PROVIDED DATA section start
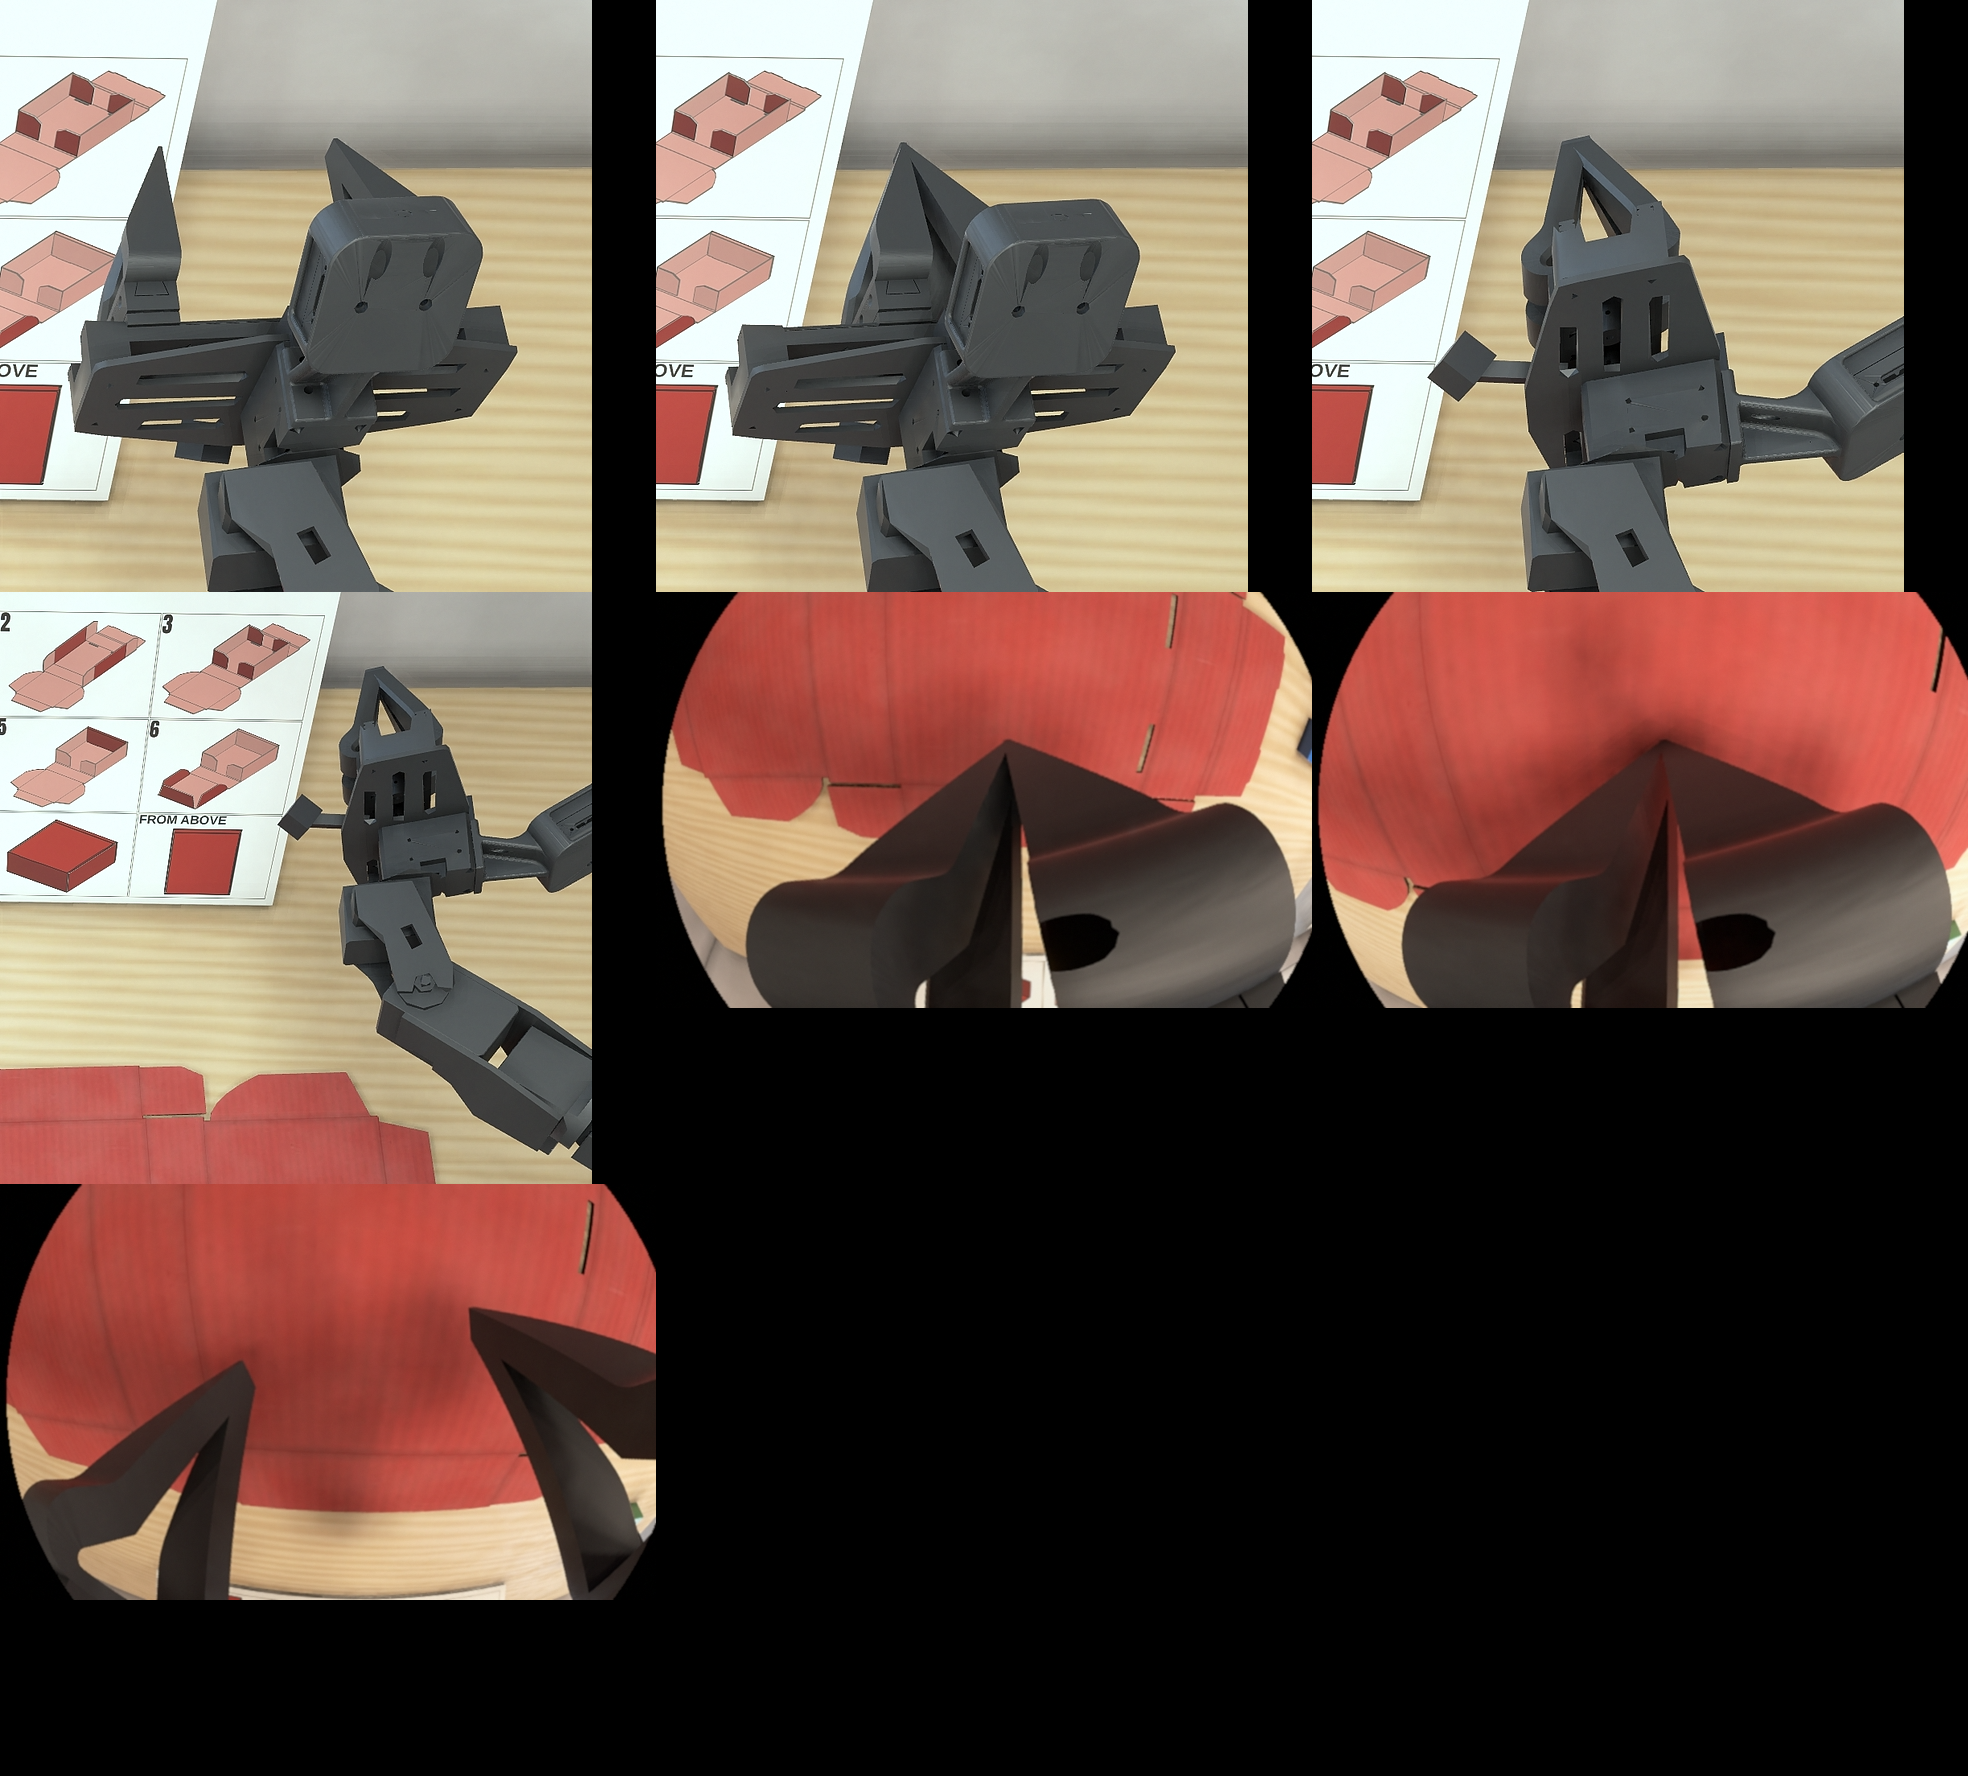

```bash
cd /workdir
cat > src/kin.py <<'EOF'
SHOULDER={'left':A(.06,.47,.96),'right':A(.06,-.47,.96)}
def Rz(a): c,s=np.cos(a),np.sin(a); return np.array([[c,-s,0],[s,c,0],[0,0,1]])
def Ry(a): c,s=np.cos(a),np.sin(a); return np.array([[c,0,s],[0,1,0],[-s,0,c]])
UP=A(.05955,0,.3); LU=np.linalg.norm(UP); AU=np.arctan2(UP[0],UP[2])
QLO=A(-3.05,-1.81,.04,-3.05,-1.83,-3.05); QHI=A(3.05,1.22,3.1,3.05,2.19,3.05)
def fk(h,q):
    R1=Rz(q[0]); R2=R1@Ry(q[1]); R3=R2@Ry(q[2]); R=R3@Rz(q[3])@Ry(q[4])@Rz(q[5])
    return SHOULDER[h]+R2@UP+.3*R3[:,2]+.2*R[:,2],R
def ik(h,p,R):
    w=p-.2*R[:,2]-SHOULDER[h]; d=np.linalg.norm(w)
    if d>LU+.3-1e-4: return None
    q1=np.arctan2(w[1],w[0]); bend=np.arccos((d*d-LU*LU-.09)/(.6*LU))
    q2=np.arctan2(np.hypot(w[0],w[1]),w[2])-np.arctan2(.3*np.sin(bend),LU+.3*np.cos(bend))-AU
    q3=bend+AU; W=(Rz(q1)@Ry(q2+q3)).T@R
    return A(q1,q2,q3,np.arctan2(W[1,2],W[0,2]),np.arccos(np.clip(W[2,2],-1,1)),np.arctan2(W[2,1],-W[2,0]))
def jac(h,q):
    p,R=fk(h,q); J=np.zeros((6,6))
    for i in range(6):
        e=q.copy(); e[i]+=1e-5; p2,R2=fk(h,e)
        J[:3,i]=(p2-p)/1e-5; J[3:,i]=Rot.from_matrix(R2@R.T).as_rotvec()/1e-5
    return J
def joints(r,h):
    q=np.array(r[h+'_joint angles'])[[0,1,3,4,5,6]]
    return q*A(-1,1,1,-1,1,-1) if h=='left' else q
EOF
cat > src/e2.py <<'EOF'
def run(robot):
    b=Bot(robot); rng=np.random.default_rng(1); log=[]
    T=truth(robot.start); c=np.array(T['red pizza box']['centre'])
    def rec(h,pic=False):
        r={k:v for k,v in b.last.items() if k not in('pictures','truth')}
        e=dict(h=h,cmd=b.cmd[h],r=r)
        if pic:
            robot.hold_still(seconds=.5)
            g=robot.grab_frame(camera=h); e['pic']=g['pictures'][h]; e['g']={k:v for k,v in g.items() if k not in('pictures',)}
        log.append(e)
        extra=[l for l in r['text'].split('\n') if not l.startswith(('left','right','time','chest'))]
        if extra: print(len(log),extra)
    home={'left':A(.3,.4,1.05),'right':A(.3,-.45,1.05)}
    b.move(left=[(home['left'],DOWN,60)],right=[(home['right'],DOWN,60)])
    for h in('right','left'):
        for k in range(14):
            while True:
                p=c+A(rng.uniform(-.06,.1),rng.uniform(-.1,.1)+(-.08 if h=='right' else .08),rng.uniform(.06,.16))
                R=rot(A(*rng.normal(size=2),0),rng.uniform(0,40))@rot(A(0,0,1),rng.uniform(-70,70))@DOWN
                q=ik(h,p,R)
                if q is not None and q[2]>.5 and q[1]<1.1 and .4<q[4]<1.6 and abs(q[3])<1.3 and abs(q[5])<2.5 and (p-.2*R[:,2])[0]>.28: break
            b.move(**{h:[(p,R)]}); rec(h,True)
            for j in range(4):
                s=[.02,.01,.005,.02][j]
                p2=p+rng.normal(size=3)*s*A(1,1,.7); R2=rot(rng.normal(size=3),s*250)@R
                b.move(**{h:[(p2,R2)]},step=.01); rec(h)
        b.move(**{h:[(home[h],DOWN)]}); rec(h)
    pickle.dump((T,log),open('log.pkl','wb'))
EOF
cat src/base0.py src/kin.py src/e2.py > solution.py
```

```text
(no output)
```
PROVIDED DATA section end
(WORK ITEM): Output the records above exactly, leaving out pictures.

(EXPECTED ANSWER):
```bash
cd /workdir
cat > src/kin.py <<'EOF'
SHOULDER={'left':A(.06,.47,.96),'right':A(.06,-.47,.96)}
def Rz(a): c,s=np.cos(a),np.sin(a); return np.array([[c,-s,0],[s,c,0],[0,0,1]])
def Ry(a): c,s=np.cos(a),np.sin(a); return np.array([[c,0,s],[0,1,0],[-s,0,c]])
UP=A(.05955,0,.3); LU=np.linalg.norm(UP); AU=np.arctan2(UP[0],UP[2])
QLO=A(-3.05,-1.81,.04,-3.05,-1.83,-3.05); QHI=A(3.05,1.22,3.1,3.05,2.19,3.05)
def fk(h,q):
    R1=Rz(q[0]); R2=R1@Ry(q[1]); R3=R2@Ry(q[2]); R=R3@Rz(q[3])@Ry(q[4])@Rz(q[5])
    return SHOULDER[h]+R2@UP+.3*R3[:,2]+.2*R[:,2],R
def ik(h,p,R):
    w=p-.2*R[:,2]-SHOULDER[h]; d=np.linalg.norm(w)
    if d>LU+.3-1e-4: return None
    q1=np.arctan2(w[1],w[0]); bend=np.arccos((d*d-LU*LU-.09)/(.6*LU))
    q2=np.arctan2(np.hypot(w[0],w[1]),w[2])-np.arctan2(.3*np.sin(bend),LU+.3*np.cos(bend))-AU
    q3=bend+AU; W=(Rz(q1)@Ry(q2+q3)).T@R
    return A(q1,q2,q3,np.arctan2(W[1,2],W[0,2]),np.arccos(np.clip(W[2,2],-1,1)),np.arctan2(W[2,1],-W[2,0]))
def jac(h,q):
    p,R=fk(h,q); J=np.zeros((6,6))
    for i in range(6):
        e=q.copy(); e[i]+=1e-5; p2,R2=fk(h,e)
        J[:3,i]=(p2-p)/1e-5; J[3:,i]=Rot.from_matrix(R2@R.T).as_rotvec()/1e-5
    return J
def joints(r,h):
    q=np.array(r[h+'_joint angles'])[[0,1,3,4,5,6]]
    return q*A(-1,1,1,-1,1,-1) if h=='left' else q
EOF
cat > src/e2.py <<'EOF'
def run(robot):
    b=Bot(robot); rng=np.random.default_rng(1); log=[]
    T=truth(robot.start); c=np.array(T['red pizza box']['centre'])
    def rec(h,pic=False):
        r={k:v for k,v in b.last.items() if k not in('pictures','truth')}
        e=dict(h=h,cmd=b.cmd[h],r=r)
        if pic:
            robot.hold_still(seconds=.5)
            g=robot.grab_frame(camera=h); e['pic']=g['pictures'][h]; e['g']={k:v for k,v in g.items() if k not in('pictures',)}
        log.append(e)
        extra=[l for l in r['text'].split('\n') if not l.startswith(('left','right','time','chest'))]
        if extra: print(len(log),extra)
    home={'left':A(.3,.4,1.05),'right':A(.3,-.45,1.05)}
    b.move(left=[(home['left'],DOWN,60)],right=[(home['right'],DOWN,60)])
    for h in('right','left'):
        for k in range(14):
            while True:
                p=c+A(rng.uniform(-.06,.1),rng.uniform(-.1,.1)+(-.08 if h=='right' else .08),rng.uniform(.06,.16))
                R=rot(A(*rng.normal(size=2),0),rng.uniform(0,40))@rot(A(0,0,1),rng.uniform(-70,70))@DOWN
                q=ik(h,p,R)
                if q is not None and q[2]>.5 and q[1]<1.1 and .4<q[4]<1.6 and abs(q[3])<1.3 and abs(q[5])<2.5 and (p-.2*R[:,2])[0]>.28: break
            b.move(**{h:[(p,R)]}); rec(h,True)
            for j in range(4):
                s=[.02,.01,.005,.02][j]
                p2=p+rng.normal(size=3)*s*A(1,1,.7); R2=rot(rng.normal(size=3),s*250)@R
                b.move(**{h:[(p2,R2)]},step=.01); rec(h)
        b.move(**{h:[(home[h],DOWN)]}); rec(h)
    pickle.dump((T,log),open('log.pkl','wb'))
EOF
cat src/base0.py src/kin.py src/e2.py > solution.py
```

```text
(no output)
```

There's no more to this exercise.